The solution is to use Jest to mock the fetch
function the way we did with the current date back in the birthday practical. Recall that fetch
returns a Promise, which resolves to a Response object. Then we call json()
on the response object to parse the JSON data into a JavaScript object. So, when we "fake" the fetch
functionality, it needs to return a Promise and the data needs to be conveyed in an object resembling a Response object (for our purposes, it just needs to have status information and a json
function).
This code is included in FilmExplorer.test.js
:
/*
Fake the server responses.
We wrap our response in a Promise because our code expects
fetch to return a Promise.
*/
const mockResponse = (data) => Promise.resolve({ ok: true,
json: ()=> Promise.resolve(data) });
const mockFetch = (url, options) => {
if (options){
if (options.method === 'PUT'){
// we don't store any changes, we just return the same object
const data = JSON.parse(options.body);
return mockResponse(data);
}
}else{
return mockResponse(films);
}
};
The mockFetch
function is pretending to be fetch
-- you can see that it takes in a url
and an options
object. We only have two uses for fetch
in our code: getting the list of films and setting the rating. So that is all that this function supports. The mockResponse
function wraps the response in a simulated Response
object and returns it in a Promise that will instantly resolve.
All of this is great, but there is a problem. Because we have added Promises to the mix, the final state update happens asynchronously. This normally isn't an issue, but it adds two additional headaches when it comes to testing.
- the actual state change is no longer wrapped in the
act()
call supplied by Enzyme - our test code will continue and start expecting things before the component has actually changed.
The solution is that we need to wait for all of the asynchronous calls to finish before moving on. A common pattern is to write a function like this:
function flushPromises() {
return new Promise(resolve => setImmediate(resolve));
}
This creates a new Promise object that will resolve when setImmediate
finishes, which it doesn't until the final UI paint call in the event queue is done.

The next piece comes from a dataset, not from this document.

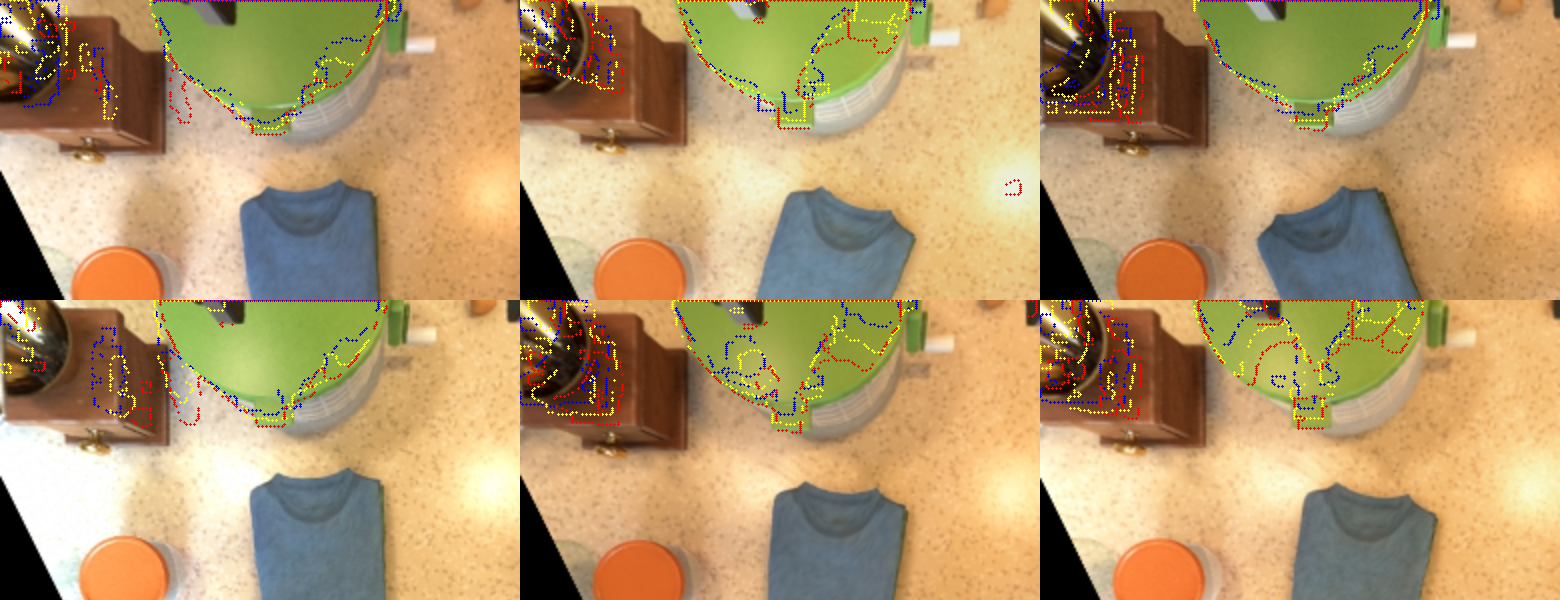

Of course, this just creates another Promise we need to wait for. So, when we call it, we need to wait for it to finish. We could do this with a .then()
, but since there is nothing that we want to do until this finishes, we can use the await
command. This causes a pause in execution until the Promise we are "awaiting" is satisfied. When we do this, we need to declare the entire enclosing function to be asynchronous (with async
).
So, after a call that will produce a state change asynchronously, we can do something like this:
await flushPromises(); // wait for state change to happen
comp.update(); // make sure any pending renders are done
The first line waits for any state changes that may happen asynchronously, and the second line makes sure that any pending renders based on that state change actually occur.
Unfortunate, we still have the problem that the state change happens outside of a call to act()
. So, if the state change we are waiting for happens in an effect hook, we can update this to:
await act(async()=> await flushPromises());
comp.update();
This makes sure that the waiting we do happens inside of an enclosing act()
, but since the function then needs to be asynchronous, and we need a further await
to await
for the call to act
to complete. Ugly? Yes. Don't worry if you don't get it all. Copy the pattern and if you have issues, ask.